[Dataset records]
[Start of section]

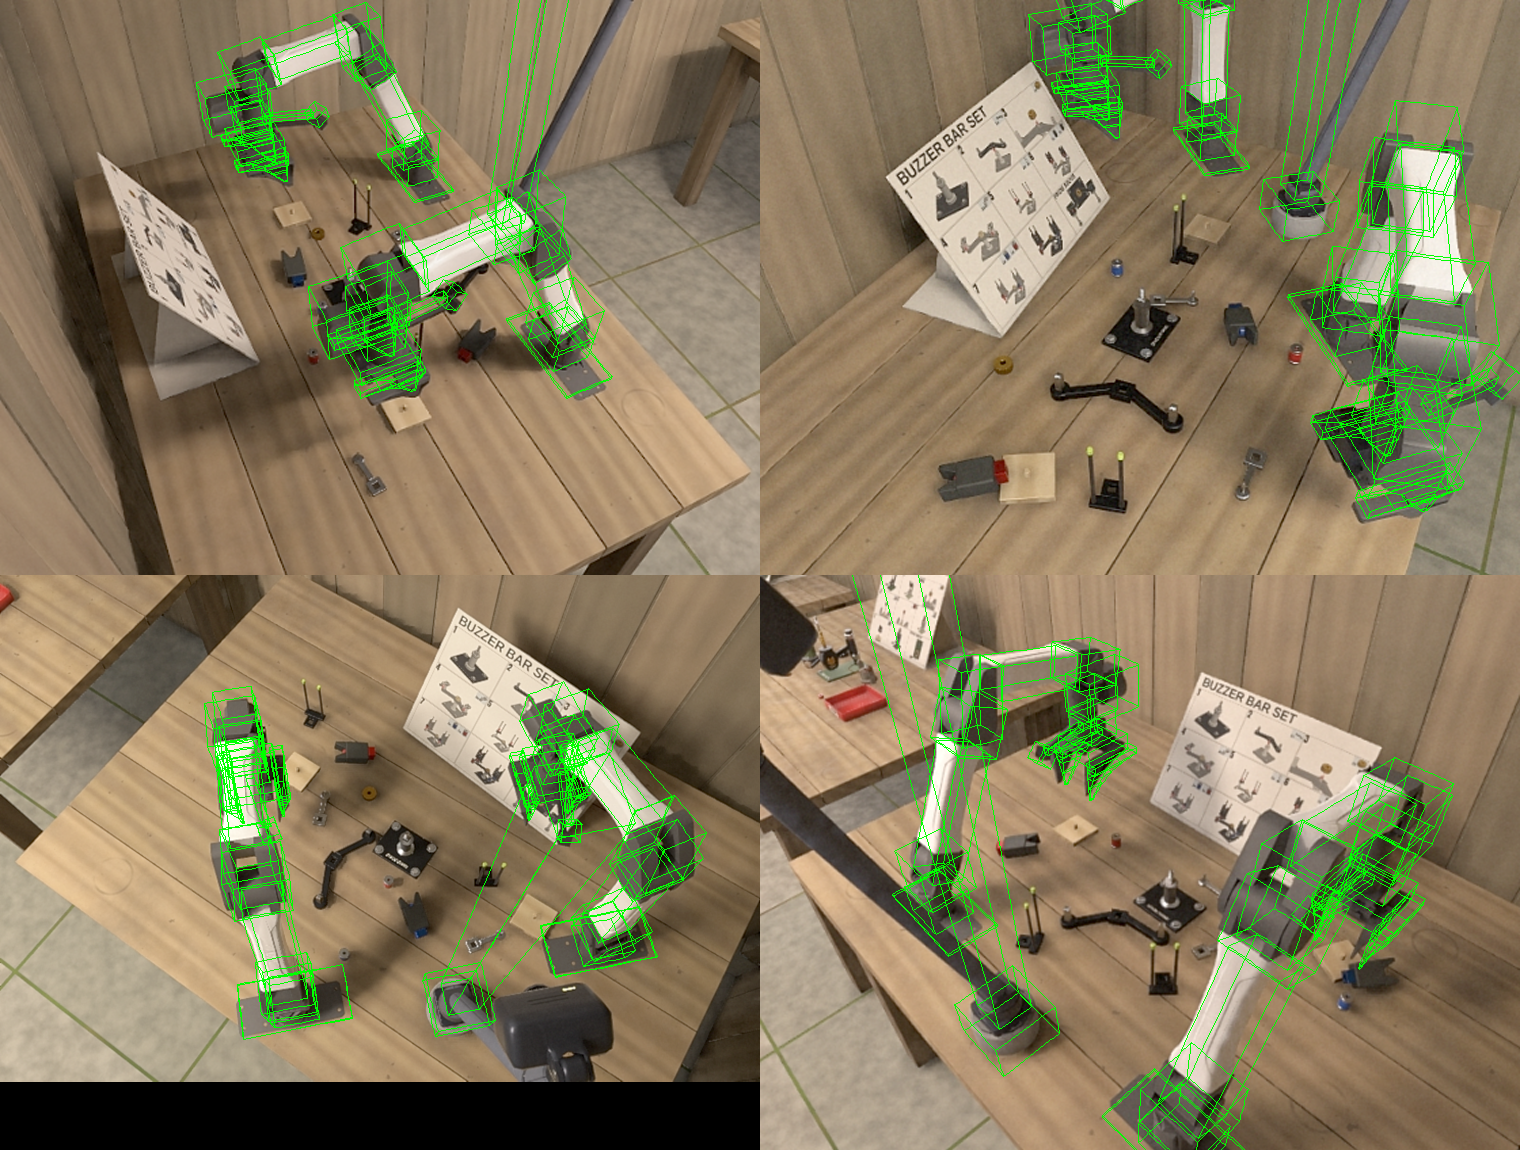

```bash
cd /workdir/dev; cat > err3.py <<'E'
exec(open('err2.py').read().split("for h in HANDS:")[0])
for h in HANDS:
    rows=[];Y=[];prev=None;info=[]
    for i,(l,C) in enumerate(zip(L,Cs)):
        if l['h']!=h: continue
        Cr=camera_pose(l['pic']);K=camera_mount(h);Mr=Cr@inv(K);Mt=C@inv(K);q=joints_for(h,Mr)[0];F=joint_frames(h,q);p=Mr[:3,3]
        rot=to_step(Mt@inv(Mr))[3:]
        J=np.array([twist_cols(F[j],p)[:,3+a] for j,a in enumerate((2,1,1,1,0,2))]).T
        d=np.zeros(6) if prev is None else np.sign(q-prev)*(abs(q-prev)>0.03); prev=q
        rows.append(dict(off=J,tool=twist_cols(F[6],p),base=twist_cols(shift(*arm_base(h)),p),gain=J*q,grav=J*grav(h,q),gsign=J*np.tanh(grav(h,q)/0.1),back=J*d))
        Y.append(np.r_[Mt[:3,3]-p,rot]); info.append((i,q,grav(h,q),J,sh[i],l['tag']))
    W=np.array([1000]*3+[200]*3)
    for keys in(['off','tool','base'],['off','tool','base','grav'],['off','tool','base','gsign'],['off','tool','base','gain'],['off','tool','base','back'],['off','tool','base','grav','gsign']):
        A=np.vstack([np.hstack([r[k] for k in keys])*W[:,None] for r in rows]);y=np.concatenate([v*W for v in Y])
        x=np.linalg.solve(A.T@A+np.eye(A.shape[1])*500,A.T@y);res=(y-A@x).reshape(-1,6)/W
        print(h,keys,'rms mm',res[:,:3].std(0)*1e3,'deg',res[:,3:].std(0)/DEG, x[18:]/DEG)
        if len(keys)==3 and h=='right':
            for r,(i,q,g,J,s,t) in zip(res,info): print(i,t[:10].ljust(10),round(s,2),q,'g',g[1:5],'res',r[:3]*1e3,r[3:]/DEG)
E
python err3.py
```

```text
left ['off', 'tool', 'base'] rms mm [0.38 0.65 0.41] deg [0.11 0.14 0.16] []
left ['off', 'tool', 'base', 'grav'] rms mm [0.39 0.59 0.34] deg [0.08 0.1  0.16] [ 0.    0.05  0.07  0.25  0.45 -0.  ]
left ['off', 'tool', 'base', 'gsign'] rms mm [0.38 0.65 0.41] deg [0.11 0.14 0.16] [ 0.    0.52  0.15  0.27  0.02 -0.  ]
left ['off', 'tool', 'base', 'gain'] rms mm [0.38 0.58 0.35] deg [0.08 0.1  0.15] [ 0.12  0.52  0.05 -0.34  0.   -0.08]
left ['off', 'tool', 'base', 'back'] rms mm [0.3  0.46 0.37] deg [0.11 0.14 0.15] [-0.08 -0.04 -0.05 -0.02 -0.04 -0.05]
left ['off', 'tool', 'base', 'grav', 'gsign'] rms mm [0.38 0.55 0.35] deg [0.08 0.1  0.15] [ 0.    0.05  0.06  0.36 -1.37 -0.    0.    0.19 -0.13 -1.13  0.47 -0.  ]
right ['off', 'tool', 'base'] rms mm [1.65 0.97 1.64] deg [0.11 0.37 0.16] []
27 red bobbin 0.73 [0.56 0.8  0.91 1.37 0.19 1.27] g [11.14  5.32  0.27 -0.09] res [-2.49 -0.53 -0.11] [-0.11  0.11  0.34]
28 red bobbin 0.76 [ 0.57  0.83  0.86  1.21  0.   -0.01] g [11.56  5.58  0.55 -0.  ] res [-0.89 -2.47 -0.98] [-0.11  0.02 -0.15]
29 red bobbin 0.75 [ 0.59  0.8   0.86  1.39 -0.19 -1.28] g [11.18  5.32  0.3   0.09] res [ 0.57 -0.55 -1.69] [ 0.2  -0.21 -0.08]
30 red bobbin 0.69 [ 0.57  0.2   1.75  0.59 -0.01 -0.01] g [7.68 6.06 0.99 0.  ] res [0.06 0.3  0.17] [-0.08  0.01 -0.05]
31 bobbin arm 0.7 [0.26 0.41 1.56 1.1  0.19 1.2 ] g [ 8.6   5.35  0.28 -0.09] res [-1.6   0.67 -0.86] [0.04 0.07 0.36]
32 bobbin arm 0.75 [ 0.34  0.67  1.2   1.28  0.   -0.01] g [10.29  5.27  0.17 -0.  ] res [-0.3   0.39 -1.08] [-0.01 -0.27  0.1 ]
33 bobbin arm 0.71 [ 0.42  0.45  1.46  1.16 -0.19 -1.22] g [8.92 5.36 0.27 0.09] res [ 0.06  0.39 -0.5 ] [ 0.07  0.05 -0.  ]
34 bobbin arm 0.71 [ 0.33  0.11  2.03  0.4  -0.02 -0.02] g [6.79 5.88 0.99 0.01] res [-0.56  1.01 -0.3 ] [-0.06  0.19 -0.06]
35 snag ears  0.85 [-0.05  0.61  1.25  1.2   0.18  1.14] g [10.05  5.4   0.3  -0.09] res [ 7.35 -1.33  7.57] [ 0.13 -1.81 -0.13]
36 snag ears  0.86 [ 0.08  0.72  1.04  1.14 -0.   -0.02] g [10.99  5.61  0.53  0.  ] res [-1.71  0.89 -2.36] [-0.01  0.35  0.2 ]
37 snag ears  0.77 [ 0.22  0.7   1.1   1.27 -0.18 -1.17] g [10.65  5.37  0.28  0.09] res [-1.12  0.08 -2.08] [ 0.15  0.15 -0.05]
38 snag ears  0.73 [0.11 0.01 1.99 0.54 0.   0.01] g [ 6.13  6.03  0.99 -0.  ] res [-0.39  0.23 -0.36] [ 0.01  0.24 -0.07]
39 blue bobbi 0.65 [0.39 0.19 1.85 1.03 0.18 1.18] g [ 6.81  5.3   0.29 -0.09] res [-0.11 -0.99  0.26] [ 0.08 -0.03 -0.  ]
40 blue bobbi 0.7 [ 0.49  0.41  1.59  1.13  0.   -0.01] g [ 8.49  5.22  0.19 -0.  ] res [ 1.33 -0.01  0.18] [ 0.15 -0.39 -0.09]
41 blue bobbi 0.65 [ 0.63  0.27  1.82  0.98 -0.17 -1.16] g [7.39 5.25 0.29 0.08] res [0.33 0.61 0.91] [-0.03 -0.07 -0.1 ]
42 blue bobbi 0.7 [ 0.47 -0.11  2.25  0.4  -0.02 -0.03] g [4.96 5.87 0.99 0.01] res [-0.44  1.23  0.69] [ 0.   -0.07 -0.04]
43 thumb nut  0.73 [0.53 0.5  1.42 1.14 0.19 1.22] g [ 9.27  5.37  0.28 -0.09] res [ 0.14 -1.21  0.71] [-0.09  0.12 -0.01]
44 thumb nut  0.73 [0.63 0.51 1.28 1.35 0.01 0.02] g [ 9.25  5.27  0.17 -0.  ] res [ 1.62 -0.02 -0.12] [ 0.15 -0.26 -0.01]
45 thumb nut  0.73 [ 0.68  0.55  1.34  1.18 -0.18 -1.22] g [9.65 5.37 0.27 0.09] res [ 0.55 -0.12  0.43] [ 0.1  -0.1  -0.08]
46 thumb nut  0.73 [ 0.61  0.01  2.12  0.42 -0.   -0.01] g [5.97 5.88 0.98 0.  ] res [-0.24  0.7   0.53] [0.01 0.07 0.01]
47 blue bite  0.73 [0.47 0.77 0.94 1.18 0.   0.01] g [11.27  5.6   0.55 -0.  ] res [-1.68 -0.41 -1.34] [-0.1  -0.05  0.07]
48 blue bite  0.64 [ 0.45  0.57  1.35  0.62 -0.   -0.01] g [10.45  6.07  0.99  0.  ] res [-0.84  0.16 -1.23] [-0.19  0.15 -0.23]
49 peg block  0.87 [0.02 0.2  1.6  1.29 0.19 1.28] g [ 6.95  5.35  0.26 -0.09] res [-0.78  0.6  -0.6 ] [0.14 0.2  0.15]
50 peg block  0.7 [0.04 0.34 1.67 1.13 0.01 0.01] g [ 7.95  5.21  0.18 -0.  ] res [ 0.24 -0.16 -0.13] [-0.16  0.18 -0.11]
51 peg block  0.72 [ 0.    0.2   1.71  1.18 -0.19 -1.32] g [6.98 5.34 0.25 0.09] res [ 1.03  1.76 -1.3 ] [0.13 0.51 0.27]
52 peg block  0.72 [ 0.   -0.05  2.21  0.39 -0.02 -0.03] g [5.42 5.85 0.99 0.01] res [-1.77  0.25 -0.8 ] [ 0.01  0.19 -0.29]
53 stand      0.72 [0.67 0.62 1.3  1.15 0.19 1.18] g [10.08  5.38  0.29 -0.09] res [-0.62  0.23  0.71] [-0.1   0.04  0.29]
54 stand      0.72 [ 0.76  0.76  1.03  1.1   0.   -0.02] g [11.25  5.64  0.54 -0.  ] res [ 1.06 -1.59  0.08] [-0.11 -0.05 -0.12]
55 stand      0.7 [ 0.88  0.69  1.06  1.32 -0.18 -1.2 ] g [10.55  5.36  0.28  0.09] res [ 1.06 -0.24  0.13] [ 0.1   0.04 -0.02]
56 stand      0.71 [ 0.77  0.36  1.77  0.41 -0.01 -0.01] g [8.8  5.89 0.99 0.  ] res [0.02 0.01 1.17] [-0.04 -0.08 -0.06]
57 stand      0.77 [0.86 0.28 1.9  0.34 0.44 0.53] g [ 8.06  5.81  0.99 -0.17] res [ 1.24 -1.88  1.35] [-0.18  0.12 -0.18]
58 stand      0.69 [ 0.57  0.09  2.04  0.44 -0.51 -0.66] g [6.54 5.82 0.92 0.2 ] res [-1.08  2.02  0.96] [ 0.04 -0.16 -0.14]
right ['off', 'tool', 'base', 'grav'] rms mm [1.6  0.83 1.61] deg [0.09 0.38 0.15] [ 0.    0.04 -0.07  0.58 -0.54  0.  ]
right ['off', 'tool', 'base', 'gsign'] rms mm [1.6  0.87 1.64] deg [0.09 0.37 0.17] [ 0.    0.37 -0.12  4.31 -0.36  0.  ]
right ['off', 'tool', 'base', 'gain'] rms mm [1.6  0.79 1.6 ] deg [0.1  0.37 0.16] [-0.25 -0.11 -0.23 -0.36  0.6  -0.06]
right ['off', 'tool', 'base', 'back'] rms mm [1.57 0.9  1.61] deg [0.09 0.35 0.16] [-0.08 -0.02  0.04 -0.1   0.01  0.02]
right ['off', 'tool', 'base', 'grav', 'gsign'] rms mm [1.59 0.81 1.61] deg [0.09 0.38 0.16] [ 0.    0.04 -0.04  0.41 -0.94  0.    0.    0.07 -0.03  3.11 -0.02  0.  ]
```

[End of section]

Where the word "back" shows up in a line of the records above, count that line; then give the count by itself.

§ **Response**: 4